Wednesday, October 15, 2008

Poverty, Our Ancestors, and Responding to Needs

Many of us came from families who were poor. While I have some ancestors who came from affluent backgrounds, I had more than came from impoverished ones. A simple look at the value of lands on census records or on tax assessment lists verifies this. I've heard many of the family members I knew who grew up through the Great Depression talk about how little they had. However, they also freely admit that almost all of their neighbors were in the same boat that they were.

When I think about poverty, I am reminded of the words of the Apostle Paul to the Christians in Philippi. He said:

But I rejoiced in the Lord greatly that now at last your care for me has flourished again; though you surely did care, but you lacked opportunity. Not that I speak in regard to need, for I have learned in whatever state I am, to be content: I know how to be abased, and I know how to abound. Everywhere and in all things I have learned both to be full and to be hungry, both to abound and to suffer need. I can do all things through Christ who strengthens me.
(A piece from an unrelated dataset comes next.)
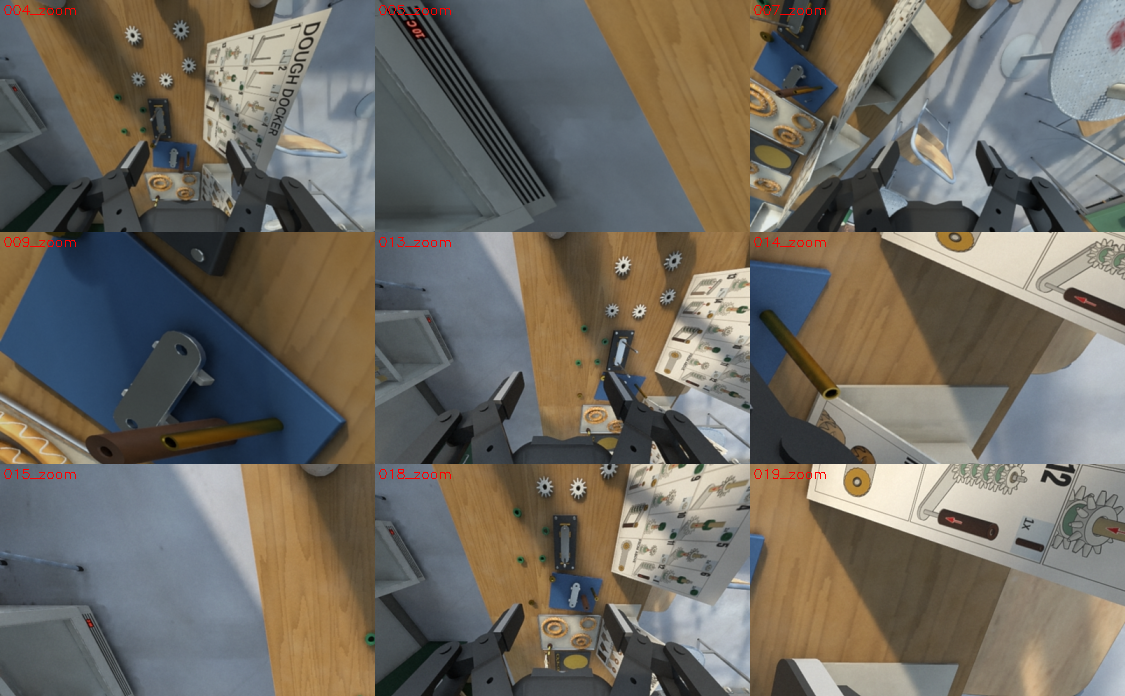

Nevertheless you have done well that you shared in my distress. (Philippians 4: 10-14, NKJV)
I love to read that Paul was content no matter what his situation was. With the financial worries of the past few weeks, many have been left to wonder if their economic conditions will worsen. Paul's contentment was not based upon his wealth (or the lack thereof). For him, Christ was enough. I believe that many of our ancestors didn't worry much about their poverty. I believe that they were content, just as Paul was, in whatever circumstance they found themselves. There were a few who weren't. However, I believe that many were!

I'm very grateful to belong to a great church that does try to minister to the needs of those who are hurting financially. We don't want people to go hungry. However, we want to minister to them spiritually as well. Just as the Philippian Christians ministered to Paul's needs, we need to be reaching out toward those who are in need.

Reading through a lot of older records, you will find accounts where finances or material goods were granted to those who were in need. There were even overseers who were charged with this.

Even this practice has Biblical roots in that the deacons were appointed specifically for that reason.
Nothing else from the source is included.